Disclosure: I've contributed some code to the TLA+ project.

[1]: Not only do properties ("types") and algorithms share the same terms in TLA+, they are the same objects. This confuses some people to believe that TLA+ doesn't support higher-order algorithms, when, in fact, it becomes a non-issue. Instead of a parameter of a certain type, you have a concrete program that is the type (e.g., the program that nondeterministically returns, say, any even integer).

[2]: I'm skeptical because I believe we're close to the "Brooks limit": http://blog.paralleluniverse.co/2016/07/23/correctness-and-c...

Jun 14, 2016

> but for 99% of mathematics there is a far more direct link to pure functions.

But state transitions are pure! Deterministic state machines are nothing more than mathematical functions from one algorithm state to the next, and nondeterministic ones are binary relations! (see this for an overview: http://research.microsoft.com/en-us/um/people/lamport/pubs/s...) Those can then be mathematically manipulated, substituted and what-have-you elegantly and simply. This is how formal verification has been reasoning about programs since the seventies (early on the formalization was a bit more cumbersome, but the concept was as simple).

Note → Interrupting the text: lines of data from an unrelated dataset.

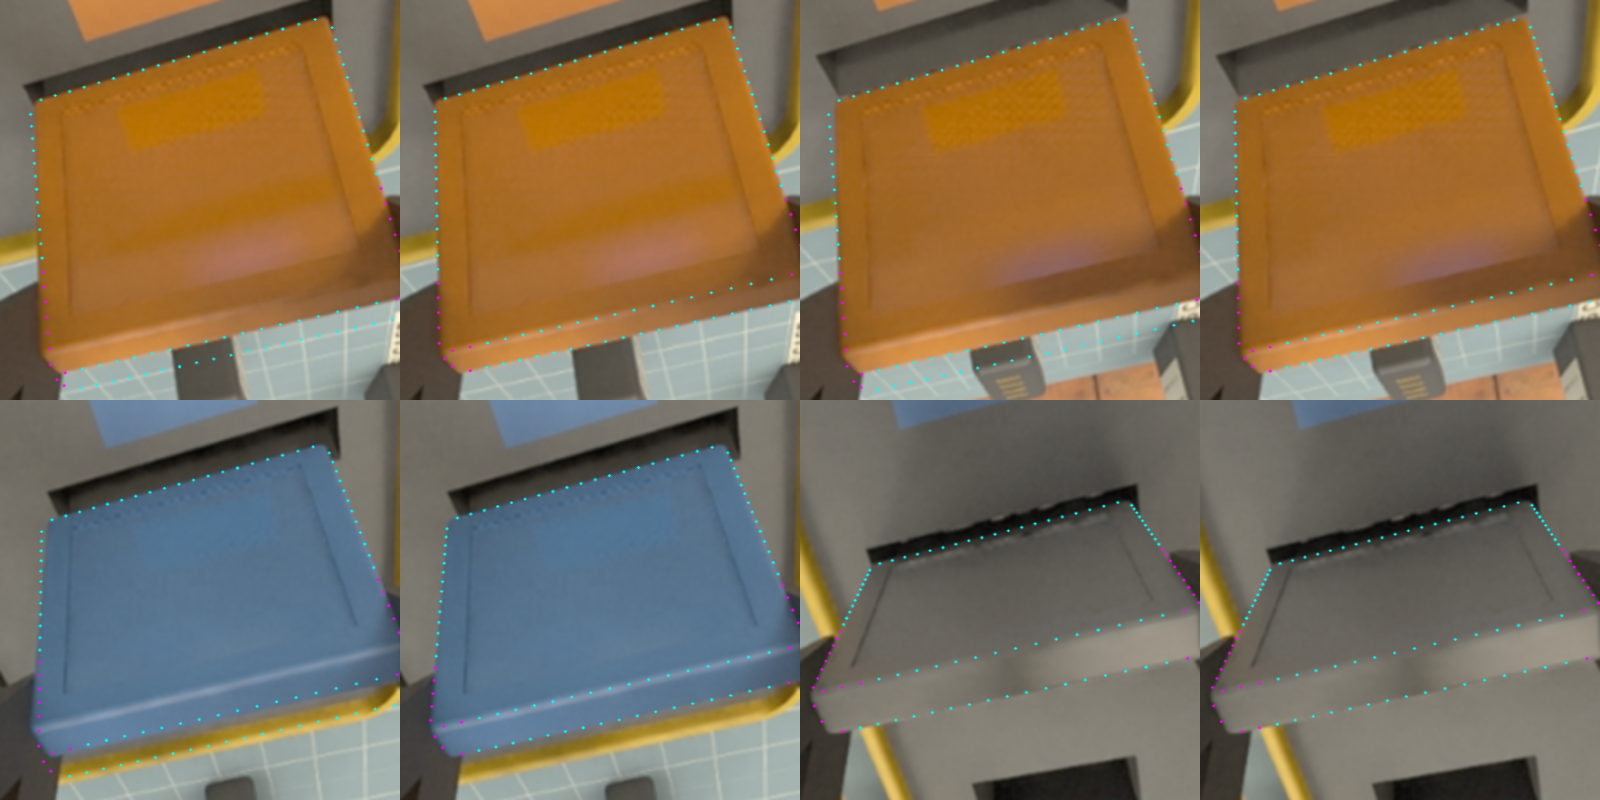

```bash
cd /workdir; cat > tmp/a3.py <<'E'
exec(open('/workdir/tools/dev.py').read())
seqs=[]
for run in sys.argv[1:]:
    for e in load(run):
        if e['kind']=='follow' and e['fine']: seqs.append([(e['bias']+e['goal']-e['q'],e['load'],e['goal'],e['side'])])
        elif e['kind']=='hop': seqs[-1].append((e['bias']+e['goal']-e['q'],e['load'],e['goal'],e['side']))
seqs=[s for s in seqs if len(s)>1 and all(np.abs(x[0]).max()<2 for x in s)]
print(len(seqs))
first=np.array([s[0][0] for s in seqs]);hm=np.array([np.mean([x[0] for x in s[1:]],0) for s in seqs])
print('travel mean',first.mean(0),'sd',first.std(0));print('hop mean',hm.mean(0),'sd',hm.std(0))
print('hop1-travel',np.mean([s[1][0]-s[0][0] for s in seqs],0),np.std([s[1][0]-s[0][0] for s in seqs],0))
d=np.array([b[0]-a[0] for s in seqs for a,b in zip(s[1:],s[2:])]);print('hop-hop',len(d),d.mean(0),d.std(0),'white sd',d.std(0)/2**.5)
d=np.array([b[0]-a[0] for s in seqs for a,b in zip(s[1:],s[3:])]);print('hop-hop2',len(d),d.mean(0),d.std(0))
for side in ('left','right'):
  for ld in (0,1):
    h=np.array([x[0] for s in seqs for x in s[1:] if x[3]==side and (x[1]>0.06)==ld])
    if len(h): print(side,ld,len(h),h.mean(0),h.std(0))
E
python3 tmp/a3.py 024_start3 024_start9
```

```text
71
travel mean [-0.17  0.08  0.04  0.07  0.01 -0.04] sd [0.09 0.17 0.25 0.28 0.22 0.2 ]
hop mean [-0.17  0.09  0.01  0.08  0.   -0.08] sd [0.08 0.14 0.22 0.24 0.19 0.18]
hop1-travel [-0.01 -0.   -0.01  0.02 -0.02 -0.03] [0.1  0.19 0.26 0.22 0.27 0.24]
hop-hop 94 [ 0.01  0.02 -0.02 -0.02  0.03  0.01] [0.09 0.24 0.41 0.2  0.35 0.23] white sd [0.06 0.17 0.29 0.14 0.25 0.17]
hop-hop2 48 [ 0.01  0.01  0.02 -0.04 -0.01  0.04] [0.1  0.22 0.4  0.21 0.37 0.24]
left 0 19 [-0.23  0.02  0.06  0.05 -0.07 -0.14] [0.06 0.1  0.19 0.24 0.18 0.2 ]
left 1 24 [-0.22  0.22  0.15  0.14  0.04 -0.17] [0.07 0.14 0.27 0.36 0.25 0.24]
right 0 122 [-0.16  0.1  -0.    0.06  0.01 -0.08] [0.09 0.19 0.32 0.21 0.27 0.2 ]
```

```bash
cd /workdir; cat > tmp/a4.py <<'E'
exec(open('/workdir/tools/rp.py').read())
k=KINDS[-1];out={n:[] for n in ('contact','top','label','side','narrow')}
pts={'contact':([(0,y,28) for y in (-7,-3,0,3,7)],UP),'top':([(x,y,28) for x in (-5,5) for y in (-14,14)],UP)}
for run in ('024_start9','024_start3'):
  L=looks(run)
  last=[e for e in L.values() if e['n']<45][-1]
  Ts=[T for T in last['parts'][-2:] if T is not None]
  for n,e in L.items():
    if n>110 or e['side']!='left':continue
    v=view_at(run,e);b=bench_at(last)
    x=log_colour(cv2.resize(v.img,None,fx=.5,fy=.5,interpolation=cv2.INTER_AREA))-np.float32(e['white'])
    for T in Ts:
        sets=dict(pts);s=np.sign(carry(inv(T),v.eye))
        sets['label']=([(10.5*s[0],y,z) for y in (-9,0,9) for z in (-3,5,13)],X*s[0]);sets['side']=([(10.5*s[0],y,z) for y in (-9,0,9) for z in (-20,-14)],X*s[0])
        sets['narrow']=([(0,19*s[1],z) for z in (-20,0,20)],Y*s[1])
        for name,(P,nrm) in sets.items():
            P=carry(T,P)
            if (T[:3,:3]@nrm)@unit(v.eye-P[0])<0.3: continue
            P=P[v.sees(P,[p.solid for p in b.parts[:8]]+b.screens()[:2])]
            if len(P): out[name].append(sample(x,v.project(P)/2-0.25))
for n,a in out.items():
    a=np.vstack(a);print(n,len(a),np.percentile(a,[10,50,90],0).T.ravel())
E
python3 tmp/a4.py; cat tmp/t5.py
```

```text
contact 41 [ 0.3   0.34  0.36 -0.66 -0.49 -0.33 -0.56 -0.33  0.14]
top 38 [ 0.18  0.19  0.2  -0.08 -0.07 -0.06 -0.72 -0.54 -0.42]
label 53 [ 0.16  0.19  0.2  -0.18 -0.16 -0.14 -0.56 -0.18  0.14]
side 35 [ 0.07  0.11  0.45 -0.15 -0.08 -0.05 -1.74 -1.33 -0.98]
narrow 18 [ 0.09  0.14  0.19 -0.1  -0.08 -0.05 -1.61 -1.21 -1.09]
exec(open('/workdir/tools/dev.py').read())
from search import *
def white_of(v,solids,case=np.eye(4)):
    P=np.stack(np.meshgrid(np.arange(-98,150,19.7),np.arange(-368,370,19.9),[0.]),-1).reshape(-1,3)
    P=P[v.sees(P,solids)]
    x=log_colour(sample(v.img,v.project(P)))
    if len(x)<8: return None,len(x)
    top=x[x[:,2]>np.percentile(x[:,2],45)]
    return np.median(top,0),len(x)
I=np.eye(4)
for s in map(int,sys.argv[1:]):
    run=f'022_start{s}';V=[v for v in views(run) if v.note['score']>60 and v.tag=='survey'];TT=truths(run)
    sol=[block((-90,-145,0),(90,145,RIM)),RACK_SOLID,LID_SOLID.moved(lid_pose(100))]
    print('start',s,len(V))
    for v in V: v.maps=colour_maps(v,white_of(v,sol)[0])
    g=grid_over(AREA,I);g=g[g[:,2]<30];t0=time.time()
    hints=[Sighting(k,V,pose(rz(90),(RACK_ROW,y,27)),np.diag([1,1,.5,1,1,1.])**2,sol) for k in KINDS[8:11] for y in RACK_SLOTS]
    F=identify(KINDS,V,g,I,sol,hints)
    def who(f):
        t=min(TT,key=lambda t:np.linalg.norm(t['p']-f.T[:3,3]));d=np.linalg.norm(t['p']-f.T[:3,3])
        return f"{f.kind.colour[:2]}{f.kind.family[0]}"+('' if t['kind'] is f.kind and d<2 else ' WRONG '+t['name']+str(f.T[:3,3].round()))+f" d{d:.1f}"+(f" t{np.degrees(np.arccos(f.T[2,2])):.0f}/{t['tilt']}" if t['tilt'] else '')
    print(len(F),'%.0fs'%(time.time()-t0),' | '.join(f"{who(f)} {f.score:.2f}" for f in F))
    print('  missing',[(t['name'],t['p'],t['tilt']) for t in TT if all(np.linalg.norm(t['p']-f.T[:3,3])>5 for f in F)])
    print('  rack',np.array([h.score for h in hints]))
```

> For example, look at the various proof assistants like Coq.

For example, look at the specification language (and proof assistant) TLA+. It is far simpler than Coq, just as pure, and requires no more than highschool math.

Coq and other PFP formalizations are built on the core idea of denotational semantics, an approximation which at times only complicates the very simple math of computation, requiring exotic math like category theory.

> the manipulation of formulas and proofs fits very well with an immutable, functional approach.

The manipulation of formulas and proofs fits very well with the imperative approach, only no category theory is required, and core concepts such as simulation/trace-inclusion arise naturally without need for complex embeddings. "PFP math" is what arises after you've decided to use denotational semantics. The most important thing is not to confuse language -- for which PFP has an elegant albeit arcane mathematical formalization -- with the very simple mathematical concepts underlying computation.

PFP is an attempt to apply one specific mathematical formulation to programming languages (other similar, though perhaps less successful attempts are the various process calculi). But it is by no means the natural mathematics of computation. Conflating language with algorithms is a form of deconstructionism: an interesting philosophical concept, but by no means a simple one, and perhaps not the most appropriate one for a science. Short of that, we have the basic, simple core math, and on top of it languages, some espousing various mathematical formalizations, related to the core math in interesting ways, and some less mathematical. But the math of computation isn't created by the language!

Jun 14, 2016

But in a way, imperative is more natural, because it captures the notion of computation more precisely. Haskell -- like other pure FP languages -- is built around the approximation of denotational semantics, which does have a bit of a mismatch with computation (not to say it isn't extremely useful much of the time). Anyway, mathematical thinking about programs didn't start with PFP, nor is PFP the most common way of formalizing programs. See:

http://research.microsoft.com/en-us/um/people/lamport/pubs/s...

I believe that the best way to get better programs is to teach programmers how to think better. Thinking is not the ability to manipulate language; it’s the ability to manipulate concepts. Computer science should be about concepts, not languages. But how does one teach concepts without getting distracted by the language in which those concepts are expressed? My answer is to use the same language as every other branch of science and engineering—namely, mathematics.

It makes me sad that some PFP enthusiasts enjoy the mathematical aspects of it -- as they should -- yet are unfamiliar with the more "classical" mathematical thinking. I think it's important to grasp the more precise mathematics first, and only then choose which approximations you'd make in the language of your choice. Otherwise you get what Lamport calls "Whorfian syndrome — the confusion of language with reality".